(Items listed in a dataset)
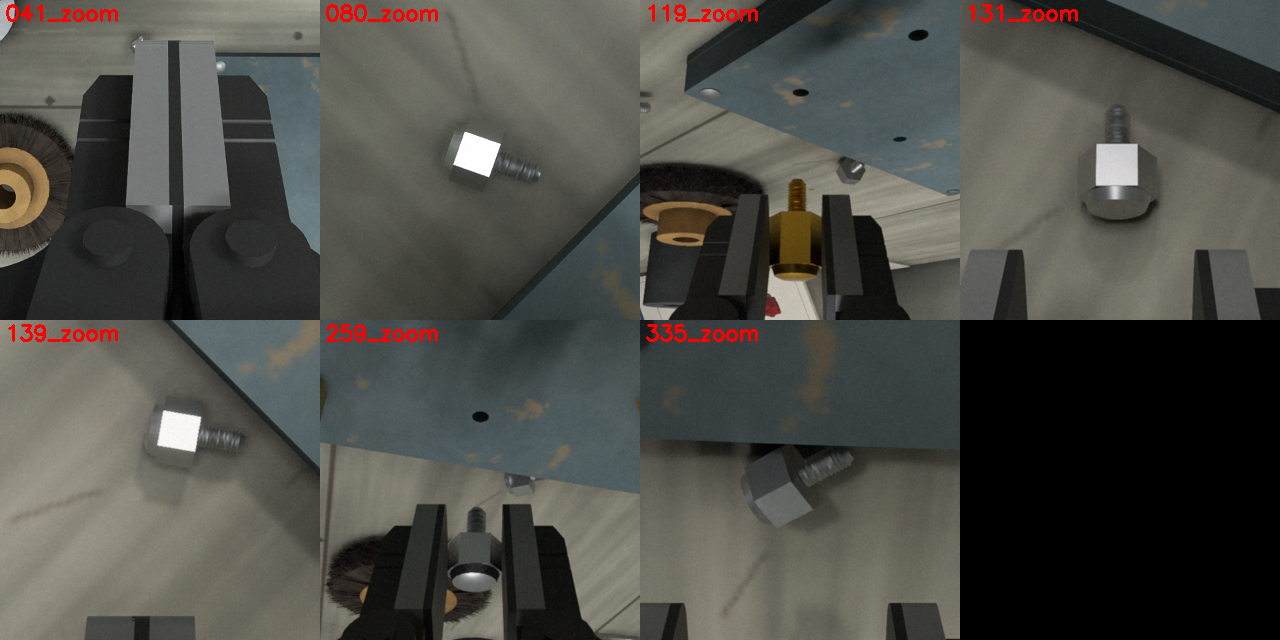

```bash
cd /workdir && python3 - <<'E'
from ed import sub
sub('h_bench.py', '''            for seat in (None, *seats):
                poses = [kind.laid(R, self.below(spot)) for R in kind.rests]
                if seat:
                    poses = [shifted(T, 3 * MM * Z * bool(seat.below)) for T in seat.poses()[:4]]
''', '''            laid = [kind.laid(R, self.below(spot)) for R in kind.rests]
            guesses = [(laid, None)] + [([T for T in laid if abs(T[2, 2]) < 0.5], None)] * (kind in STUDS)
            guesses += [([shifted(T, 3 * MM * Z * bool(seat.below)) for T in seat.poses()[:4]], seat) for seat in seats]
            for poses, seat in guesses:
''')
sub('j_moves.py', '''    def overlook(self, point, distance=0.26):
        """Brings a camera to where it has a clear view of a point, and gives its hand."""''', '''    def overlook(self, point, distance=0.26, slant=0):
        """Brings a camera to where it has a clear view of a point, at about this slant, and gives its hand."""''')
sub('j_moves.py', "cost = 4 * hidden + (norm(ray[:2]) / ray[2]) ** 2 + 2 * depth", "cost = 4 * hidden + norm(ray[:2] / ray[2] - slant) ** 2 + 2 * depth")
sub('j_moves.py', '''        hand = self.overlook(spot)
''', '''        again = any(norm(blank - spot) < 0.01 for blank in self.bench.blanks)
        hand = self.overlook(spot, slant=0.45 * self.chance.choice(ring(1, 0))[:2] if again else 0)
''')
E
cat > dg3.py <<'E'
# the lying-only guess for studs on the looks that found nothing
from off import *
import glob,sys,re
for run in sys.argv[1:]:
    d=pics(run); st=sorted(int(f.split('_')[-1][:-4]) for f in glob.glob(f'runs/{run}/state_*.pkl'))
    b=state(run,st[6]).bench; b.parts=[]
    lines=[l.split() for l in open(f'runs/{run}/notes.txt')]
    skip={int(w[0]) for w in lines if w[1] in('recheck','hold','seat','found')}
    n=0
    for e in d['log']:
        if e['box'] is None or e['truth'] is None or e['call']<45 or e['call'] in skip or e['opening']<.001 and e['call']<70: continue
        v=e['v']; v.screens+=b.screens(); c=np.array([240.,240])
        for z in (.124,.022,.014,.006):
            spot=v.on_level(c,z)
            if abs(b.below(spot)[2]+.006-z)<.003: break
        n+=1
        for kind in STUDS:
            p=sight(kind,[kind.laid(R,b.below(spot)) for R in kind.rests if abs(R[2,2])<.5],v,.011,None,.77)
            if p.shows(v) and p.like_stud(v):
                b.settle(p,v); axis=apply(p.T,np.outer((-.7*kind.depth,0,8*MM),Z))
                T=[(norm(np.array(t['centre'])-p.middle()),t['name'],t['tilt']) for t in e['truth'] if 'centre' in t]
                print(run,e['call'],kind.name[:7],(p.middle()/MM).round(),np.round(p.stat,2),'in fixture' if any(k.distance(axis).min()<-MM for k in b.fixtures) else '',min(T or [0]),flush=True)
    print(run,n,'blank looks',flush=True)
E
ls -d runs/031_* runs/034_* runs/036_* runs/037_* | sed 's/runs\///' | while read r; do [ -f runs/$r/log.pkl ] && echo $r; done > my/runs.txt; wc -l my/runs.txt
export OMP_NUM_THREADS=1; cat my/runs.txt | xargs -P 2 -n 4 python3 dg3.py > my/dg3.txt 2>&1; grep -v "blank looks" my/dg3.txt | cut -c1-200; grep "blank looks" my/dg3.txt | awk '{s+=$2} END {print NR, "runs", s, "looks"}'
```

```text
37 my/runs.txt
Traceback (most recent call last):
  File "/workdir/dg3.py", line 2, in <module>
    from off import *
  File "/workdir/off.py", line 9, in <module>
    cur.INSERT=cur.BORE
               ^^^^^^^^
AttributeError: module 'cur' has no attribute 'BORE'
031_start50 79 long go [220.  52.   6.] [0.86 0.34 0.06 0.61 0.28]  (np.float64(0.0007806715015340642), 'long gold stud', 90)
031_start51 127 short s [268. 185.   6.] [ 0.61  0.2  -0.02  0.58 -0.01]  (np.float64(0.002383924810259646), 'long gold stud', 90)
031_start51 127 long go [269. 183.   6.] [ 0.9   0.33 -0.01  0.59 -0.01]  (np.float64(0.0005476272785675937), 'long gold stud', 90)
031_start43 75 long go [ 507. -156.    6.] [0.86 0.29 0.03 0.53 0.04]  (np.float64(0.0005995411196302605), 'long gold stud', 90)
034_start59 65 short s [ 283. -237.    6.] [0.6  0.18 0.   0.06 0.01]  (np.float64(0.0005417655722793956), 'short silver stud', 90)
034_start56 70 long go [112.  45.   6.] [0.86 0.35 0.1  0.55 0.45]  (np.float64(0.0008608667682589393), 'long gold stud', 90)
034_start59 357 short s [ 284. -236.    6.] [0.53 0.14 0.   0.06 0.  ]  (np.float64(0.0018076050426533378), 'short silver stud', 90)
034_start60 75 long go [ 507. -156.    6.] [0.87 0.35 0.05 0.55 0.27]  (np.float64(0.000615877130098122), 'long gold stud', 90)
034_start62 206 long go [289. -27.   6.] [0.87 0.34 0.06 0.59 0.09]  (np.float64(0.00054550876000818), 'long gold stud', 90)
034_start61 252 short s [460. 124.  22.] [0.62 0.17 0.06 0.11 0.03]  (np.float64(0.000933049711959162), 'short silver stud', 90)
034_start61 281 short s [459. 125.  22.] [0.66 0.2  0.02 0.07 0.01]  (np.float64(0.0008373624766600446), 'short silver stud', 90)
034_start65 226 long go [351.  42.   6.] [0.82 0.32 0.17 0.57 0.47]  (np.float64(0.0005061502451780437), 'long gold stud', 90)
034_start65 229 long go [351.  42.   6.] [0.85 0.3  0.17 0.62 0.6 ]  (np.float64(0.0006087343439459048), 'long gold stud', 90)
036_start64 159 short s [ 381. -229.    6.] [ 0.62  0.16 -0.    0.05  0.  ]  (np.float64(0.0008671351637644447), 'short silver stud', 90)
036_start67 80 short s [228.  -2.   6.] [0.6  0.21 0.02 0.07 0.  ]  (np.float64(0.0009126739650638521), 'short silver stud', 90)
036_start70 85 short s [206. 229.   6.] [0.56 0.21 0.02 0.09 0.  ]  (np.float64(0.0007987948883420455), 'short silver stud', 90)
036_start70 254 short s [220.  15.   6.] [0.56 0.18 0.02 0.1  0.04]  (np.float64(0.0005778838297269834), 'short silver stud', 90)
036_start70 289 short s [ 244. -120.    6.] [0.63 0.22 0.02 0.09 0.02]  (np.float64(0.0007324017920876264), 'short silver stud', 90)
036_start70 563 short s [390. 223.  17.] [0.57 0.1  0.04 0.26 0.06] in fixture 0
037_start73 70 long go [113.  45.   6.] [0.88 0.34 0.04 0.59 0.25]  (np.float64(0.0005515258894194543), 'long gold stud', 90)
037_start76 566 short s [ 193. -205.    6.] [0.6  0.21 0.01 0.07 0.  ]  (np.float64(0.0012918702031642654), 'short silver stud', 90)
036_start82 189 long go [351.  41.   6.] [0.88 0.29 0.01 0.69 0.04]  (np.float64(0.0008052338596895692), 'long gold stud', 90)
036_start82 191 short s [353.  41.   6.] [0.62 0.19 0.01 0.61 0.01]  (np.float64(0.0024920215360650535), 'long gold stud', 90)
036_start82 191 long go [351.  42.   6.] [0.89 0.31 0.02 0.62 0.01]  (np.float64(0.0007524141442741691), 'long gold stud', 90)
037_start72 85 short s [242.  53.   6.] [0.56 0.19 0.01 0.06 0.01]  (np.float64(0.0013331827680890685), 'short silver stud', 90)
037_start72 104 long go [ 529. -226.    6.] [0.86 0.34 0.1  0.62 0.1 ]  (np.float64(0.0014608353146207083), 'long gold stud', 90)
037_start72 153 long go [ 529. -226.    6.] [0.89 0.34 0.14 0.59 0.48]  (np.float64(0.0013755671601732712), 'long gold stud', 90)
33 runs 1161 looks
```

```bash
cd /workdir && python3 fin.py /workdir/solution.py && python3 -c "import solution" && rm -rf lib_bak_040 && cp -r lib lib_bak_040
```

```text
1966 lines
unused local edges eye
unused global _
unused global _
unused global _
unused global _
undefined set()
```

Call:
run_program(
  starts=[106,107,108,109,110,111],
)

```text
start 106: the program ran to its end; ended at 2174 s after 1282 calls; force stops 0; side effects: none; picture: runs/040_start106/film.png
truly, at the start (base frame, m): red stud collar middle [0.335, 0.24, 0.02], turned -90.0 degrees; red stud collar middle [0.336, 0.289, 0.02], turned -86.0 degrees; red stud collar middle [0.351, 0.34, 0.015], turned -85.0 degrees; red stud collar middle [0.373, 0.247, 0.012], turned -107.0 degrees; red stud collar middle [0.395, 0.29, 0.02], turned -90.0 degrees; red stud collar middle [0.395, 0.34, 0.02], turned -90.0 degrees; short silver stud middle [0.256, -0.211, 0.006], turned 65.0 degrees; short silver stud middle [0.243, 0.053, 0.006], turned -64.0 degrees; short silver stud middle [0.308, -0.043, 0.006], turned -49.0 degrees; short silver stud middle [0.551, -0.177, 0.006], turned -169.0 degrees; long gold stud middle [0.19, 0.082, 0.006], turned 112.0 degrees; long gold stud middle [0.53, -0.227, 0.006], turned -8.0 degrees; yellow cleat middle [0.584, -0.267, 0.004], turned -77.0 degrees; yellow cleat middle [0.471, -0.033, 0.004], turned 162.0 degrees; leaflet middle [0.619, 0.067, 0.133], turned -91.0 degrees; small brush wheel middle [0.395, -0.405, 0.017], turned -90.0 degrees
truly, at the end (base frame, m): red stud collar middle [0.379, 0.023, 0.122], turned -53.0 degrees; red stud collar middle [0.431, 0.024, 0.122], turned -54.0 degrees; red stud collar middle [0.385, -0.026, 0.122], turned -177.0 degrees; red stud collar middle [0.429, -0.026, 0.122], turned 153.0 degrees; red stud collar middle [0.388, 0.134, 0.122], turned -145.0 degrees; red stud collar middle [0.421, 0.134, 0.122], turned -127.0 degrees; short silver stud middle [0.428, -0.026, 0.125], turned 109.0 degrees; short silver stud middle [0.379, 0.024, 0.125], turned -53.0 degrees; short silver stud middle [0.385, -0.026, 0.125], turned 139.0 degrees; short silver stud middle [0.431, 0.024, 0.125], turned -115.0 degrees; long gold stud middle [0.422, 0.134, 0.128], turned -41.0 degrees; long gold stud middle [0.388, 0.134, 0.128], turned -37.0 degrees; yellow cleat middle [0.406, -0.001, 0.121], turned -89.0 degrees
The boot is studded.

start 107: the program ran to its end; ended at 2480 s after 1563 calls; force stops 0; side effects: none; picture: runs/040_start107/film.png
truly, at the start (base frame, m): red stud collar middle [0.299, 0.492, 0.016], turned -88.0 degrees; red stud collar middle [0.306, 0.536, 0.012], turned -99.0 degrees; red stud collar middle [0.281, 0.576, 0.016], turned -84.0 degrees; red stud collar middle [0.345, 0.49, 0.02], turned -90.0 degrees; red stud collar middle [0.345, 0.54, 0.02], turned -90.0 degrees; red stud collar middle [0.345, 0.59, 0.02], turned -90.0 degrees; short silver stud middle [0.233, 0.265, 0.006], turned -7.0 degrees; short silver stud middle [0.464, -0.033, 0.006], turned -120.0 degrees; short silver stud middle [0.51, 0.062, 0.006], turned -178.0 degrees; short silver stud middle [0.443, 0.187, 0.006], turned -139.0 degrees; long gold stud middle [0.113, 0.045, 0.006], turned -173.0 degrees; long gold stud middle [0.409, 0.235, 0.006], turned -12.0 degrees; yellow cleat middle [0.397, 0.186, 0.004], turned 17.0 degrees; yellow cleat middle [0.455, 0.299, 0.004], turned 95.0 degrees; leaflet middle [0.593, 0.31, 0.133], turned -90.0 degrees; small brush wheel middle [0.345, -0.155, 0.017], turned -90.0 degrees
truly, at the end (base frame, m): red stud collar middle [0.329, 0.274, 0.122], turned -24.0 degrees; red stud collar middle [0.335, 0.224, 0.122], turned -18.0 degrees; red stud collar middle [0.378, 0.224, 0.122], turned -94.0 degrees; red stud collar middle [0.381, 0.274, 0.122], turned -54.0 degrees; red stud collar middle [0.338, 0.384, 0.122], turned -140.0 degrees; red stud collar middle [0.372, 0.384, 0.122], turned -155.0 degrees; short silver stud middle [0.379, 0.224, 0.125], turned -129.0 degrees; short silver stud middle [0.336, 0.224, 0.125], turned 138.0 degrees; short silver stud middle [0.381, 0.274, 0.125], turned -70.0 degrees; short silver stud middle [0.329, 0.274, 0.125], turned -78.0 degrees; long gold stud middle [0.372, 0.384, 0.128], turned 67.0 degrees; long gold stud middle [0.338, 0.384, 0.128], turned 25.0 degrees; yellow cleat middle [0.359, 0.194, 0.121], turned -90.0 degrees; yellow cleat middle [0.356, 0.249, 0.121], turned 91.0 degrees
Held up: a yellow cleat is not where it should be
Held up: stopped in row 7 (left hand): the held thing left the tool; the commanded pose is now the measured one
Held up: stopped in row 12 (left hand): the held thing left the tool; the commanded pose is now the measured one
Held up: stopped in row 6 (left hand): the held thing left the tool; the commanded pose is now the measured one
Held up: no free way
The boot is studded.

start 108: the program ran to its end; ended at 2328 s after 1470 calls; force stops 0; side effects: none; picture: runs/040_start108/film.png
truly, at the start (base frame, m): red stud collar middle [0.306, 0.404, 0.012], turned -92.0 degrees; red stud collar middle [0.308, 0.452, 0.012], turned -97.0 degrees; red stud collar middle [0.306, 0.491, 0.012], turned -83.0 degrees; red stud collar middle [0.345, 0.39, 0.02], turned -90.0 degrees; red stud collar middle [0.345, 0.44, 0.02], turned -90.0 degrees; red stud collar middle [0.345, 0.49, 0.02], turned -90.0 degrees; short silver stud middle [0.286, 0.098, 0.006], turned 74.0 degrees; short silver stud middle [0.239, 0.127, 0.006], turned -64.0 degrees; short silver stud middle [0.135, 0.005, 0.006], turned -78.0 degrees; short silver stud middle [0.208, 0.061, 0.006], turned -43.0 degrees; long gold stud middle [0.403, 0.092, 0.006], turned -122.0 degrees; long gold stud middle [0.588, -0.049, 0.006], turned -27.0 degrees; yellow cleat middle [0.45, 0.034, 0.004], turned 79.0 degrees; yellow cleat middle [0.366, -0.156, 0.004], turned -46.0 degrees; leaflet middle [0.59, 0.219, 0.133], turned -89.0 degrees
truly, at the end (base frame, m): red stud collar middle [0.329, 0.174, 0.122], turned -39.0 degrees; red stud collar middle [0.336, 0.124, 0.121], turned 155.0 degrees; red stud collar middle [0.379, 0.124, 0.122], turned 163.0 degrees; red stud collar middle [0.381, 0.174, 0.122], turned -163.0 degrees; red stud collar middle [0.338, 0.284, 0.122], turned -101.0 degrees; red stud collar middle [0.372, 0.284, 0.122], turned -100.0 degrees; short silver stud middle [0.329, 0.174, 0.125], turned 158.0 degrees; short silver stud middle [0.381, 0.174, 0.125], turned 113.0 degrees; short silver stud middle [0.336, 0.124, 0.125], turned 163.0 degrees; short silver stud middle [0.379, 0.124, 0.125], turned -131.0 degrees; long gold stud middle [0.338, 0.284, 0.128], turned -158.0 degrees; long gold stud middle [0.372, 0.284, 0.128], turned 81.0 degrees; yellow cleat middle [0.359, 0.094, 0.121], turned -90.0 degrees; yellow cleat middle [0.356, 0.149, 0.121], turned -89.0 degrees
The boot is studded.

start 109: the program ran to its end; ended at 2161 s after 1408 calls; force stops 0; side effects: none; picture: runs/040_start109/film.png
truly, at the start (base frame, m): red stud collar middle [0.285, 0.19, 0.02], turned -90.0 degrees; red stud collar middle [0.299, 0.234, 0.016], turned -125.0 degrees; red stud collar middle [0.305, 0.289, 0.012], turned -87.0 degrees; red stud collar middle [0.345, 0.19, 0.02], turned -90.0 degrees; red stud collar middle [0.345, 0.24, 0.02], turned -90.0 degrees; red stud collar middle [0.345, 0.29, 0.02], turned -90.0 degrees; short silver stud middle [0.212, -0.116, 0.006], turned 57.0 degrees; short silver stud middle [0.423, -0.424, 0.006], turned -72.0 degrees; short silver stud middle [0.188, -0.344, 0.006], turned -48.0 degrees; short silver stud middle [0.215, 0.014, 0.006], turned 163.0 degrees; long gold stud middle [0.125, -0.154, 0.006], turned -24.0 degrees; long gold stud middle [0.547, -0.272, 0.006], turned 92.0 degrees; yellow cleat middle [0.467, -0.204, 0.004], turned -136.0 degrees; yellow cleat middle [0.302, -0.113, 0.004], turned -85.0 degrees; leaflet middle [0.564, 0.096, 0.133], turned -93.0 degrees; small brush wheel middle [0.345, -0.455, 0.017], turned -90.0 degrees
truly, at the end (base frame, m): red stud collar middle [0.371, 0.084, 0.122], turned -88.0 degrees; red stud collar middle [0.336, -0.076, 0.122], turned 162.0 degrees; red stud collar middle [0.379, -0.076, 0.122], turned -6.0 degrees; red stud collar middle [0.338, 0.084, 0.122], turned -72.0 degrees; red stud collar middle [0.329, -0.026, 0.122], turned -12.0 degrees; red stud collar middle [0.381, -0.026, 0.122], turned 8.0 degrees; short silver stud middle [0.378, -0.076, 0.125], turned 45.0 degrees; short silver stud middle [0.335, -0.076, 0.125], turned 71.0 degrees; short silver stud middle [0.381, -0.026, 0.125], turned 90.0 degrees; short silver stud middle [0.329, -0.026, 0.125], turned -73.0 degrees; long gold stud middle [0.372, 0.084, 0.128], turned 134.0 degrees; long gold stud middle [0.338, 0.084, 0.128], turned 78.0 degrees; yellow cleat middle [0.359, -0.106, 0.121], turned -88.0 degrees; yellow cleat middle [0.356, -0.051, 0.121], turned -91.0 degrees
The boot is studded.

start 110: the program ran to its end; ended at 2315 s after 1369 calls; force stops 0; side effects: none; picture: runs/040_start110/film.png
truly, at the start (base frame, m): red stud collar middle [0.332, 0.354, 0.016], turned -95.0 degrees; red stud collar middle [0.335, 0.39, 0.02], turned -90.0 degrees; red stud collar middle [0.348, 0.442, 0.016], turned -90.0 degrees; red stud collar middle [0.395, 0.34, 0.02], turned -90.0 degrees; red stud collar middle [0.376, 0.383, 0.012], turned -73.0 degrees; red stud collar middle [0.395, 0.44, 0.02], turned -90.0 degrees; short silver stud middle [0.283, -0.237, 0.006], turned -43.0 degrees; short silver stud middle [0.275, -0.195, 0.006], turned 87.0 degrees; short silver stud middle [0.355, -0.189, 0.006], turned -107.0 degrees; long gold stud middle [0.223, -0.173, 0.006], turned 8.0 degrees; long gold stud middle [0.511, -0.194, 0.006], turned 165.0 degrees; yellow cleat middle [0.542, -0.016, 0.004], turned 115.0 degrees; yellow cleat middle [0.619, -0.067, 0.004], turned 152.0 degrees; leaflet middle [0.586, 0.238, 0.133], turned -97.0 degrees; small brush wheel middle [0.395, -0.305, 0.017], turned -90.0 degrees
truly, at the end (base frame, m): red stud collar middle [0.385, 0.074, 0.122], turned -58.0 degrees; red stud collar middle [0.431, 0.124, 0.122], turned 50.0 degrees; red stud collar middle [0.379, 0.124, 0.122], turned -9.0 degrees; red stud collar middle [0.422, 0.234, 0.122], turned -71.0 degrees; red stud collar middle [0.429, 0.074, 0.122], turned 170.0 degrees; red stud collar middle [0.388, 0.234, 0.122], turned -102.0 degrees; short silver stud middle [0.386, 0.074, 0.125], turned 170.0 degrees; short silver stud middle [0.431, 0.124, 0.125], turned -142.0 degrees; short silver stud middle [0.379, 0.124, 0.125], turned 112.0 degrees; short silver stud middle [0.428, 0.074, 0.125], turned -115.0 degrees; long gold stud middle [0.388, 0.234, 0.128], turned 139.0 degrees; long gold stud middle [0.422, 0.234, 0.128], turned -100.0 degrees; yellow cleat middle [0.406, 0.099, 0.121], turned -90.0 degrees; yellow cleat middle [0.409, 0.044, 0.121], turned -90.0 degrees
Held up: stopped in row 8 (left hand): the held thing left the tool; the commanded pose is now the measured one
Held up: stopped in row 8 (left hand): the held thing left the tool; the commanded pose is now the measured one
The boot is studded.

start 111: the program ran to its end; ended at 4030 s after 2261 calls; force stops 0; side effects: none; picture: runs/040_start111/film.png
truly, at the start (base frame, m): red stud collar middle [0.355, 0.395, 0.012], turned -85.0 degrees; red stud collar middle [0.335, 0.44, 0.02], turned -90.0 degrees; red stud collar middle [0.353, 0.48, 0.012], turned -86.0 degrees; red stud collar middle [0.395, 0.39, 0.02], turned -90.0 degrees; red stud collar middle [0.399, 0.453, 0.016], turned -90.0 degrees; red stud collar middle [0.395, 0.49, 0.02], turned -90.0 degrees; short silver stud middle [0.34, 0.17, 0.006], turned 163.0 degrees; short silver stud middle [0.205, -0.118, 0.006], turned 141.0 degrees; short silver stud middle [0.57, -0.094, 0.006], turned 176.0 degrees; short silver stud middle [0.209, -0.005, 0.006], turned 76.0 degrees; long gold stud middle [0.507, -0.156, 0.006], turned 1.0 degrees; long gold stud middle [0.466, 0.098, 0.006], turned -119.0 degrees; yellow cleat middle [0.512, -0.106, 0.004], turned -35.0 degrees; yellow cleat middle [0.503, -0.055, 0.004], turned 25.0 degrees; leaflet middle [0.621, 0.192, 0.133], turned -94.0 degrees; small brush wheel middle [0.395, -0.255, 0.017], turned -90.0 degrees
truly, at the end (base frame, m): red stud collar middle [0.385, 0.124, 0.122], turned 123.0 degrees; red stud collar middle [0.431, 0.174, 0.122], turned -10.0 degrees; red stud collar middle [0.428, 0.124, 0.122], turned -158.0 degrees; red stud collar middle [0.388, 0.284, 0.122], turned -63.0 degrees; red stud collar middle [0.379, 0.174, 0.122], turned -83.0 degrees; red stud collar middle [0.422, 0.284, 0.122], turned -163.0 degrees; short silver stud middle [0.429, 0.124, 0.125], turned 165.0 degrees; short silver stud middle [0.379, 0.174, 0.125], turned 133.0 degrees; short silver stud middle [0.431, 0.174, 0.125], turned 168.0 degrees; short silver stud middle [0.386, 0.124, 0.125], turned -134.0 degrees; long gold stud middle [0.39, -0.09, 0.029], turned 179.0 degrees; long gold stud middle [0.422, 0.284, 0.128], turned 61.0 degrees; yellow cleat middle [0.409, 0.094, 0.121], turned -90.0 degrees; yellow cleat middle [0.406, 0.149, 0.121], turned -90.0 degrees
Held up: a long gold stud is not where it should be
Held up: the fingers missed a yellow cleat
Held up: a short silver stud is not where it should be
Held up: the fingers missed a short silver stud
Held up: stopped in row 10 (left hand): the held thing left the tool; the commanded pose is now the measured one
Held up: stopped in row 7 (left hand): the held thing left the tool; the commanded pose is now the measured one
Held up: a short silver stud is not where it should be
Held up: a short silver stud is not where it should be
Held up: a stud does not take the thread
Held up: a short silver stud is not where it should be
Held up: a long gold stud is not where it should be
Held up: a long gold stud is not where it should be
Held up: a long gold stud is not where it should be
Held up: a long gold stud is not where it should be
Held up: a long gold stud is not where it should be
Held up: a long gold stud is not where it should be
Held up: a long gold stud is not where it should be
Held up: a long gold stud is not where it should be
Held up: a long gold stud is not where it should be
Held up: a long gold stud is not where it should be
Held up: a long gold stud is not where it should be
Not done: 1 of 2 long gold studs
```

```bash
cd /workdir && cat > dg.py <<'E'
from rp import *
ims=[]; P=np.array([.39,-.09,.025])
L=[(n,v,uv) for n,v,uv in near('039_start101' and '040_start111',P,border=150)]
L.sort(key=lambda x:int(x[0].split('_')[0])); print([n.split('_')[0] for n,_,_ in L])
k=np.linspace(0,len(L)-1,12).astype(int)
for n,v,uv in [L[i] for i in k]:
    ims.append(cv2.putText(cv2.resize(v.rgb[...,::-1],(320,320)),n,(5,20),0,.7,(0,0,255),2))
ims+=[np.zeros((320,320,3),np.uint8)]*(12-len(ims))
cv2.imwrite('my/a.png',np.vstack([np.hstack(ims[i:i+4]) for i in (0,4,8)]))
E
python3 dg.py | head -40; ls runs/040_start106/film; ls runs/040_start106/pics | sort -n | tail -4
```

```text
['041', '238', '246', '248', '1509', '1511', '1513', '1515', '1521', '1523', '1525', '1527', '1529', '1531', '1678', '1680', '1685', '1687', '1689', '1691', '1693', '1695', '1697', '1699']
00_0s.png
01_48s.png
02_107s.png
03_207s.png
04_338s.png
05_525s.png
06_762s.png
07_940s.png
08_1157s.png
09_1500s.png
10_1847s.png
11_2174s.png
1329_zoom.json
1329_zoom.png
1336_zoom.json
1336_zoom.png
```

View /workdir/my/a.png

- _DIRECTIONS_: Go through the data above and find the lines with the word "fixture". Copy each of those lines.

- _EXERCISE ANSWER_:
                print(run,e['call'],kind.name[:7],(p.middle()/MM).round(),np.round(p.stat,2),'in fixture' if any(k.distance(axis).min()<-MM for k in b.fixtures) else '',min(T or [0]),flush=True)
036_start70 563 short s [390. 223.  17.] [0.57 0.1  0.04 0.26 0.06] in fixture 0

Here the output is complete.